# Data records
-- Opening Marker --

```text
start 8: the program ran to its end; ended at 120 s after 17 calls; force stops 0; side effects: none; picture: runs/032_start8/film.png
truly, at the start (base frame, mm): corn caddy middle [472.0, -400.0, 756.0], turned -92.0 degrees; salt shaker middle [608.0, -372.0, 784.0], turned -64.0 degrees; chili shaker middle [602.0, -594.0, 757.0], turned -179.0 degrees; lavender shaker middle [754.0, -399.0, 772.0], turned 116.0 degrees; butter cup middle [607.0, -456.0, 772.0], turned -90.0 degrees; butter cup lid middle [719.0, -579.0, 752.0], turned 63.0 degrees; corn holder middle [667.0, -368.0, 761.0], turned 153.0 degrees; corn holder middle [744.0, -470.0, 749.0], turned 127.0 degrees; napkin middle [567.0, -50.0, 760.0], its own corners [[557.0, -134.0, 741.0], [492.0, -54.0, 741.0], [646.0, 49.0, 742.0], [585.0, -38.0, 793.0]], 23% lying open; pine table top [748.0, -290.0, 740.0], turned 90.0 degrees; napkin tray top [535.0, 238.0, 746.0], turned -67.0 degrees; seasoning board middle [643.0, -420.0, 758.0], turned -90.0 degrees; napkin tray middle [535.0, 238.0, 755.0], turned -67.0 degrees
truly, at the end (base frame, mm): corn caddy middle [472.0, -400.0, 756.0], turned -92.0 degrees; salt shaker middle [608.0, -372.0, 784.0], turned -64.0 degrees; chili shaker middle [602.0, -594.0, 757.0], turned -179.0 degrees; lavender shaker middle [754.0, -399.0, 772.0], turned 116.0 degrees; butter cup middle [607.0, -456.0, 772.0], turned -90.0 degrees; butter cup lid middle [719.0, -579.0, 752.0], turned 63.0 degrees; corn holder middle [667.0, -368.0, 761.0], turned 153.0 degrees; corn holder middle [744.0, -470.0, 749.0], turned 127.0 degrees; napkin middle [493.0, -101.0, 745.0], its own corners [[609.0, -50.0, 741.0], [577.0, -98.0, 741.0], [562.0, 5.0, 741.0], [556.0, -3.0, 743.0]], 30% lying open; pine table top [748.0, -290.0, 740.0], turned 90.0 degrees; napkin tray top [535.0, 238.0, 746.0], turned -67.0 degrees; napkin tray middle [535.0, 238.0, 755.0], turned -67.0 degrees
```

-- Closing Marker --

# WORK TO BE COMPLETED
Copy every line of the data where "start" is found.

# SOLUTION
start 8: the program ran to its end; ended at 120 s after 17 calls; force stops 0; side effects: none; picture: runs/032_start8/film.png
truly, at the start (base frame, mm): corn caddy middle [472.0, -400.0, 756.0], turned -92.0 degrees; salt shaker middle [608.0, -372.0, 784.0], turned -64.0 degrees; chili shaker middle [602.0, -594.0, 757.0], turned -179.0 degrees; lavender shaker middle [754.0, -399.0, 772.0], turned 116.0 degrees; butter cup middle [607.0, -456.0, 772.0], turned -90.0 degrees; butter cup lid middle [719.0, -579.0, 752.0], turned 63.0 degrees; corn holder middle [667.0, -368.0, 761.0], turned 153.0 degrees; corn holder middle [744.0, -470.0, 749.0], turned 127.0 degrees; napkin middle [567.0, -50.0, 760.0], its own corners [[557.0, -134.0, 741.0], [492.0, -54.0, 741.0], [646.0, 49.0, 742.0], [585.0, -38.0, 793.0]], 23% lying open; pine table top [748.0, -290.0, 740.0], turned 90.0 degrees; napkin tray top [535.0, 238.0, 746.0], turned -67.0 degrees; seasoning board middle [643.0, -420.0, 758.0], turned -90.0 degrees; napkin tray middle [535.0, 238.0, 755.0], turned -67.0 degrees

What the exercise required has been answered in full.